Poor benefit in Chinese reforms of tuition fees

April 28, 1995

Chinese education authorities have mapped out measures to help poor university and college students while promoting a unified tuition fee policy, Geoffrey Parkins writes.

Zhang Tianbao, deputy minister of the State Education Commission, said the issue of poorer students would take top priority in forthcoming higher education reforms.

He was speaking at a national seminar on financial aid for poor students in higher education this month. The commission's proposals will go for discussion with institutions and government departments.

They involve granting institutions full authority in managing a variety of scholarships arrangements.

It is suggested that central government adjusts the allocation of special scholarships to favour students of teaching, agriculture, forestry, ethnic studies, physical education and maritime studies.

The government is also to provide far more and better scholarships for students agreeing to fixed-term job-assignments after graduation, and the availability of student loans is to be increased.

Yang Zhoufu, a senior commission official, said 50 million yuan (Pounds 3.8 million) is needed over the next four years in order to establish a sufficient student loan fund to cover the 330 universities and colleges run by the commission and other ministries.
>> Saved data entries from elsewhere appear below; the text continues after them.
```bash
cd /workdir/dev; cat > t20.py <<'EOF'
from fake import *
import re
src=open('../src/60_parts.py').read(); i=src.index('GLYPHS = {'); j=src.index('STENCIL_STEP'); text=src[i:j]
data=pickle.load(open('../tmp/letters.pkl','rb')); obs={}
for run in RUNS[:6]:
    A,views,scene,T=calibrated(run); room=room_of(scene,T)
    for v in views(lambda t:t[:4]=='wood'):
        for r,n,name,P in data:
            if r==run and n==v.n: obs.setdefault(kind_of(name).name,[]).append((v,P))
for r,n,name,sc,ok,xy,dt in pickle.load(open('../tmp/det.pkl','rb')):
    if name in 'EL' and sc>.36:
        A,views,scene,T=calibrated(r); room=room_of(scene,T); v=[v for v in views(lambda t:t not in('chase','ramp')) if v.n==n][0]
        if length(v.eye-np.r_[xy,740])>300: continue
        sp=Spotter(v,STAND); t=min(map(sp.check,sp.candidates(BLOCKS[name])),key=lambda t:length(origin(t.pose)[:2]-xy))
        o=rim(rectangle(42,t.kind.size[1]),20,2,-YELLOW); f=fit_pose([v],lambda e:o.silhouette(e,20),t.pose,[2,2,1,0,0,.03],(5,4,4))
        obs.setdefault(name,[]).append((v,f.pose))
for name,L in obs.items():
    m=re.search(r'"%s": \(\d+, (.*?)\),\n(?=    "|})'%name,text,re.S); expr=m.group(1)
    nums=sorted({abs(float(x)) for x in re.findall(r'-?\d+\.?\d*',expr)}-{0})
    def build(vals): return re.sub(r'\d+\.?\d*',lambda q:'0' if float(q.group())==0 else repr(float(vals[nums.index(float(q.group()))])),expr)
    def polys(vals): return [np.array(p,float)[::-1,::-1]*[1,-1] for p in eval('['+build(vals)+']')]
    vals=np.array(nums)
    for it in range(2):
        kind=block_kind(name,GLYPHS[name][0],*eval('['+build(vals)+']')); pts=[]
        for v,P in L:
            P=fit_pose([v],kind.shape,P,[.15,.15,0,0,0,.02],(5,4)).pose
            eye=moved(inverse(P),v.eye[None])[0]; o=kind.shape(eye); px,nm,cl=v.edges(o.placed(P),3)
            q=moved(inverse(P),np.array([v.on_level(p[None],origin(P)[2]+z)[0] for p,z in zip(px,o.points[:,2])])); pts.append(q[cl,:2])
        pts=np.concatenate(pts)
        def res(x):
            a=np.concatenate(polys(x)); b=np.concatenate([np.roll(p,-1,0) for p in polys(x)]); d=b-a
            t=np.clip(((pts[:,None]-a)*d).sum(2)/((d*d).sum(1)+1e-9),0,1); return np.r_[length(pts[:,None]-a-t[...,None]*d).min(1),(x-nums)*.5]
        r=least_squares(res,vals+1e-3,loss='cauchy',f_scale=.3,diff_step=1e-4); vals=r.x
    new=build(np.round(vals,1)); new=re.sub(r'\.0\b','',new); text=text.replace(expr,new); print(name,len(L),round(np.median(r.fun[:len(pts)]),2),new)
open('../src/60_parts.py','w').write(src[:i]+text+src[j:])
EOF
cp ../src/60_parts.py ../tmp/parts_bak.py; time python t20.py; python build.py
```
The commission is also preparing a tuition-waiver policy to prevent students having to abandon their higher studies through financial difficulties.

The so-called "self-financed" or "enterprise sponsored" policy, where institutions charged extra fees to students admitted with lower entrance exam scores, is to be wiped out by the commission's new unified-tuition fee policy.

Many of the institutions adopting the policy during the last year report increased enrolments from poor and rural areas, which is very encouraging said Zhang.

Unified tuition fees range from 1,000 to 1,500 yuan (Pounds 77 to Pounds 115) per year.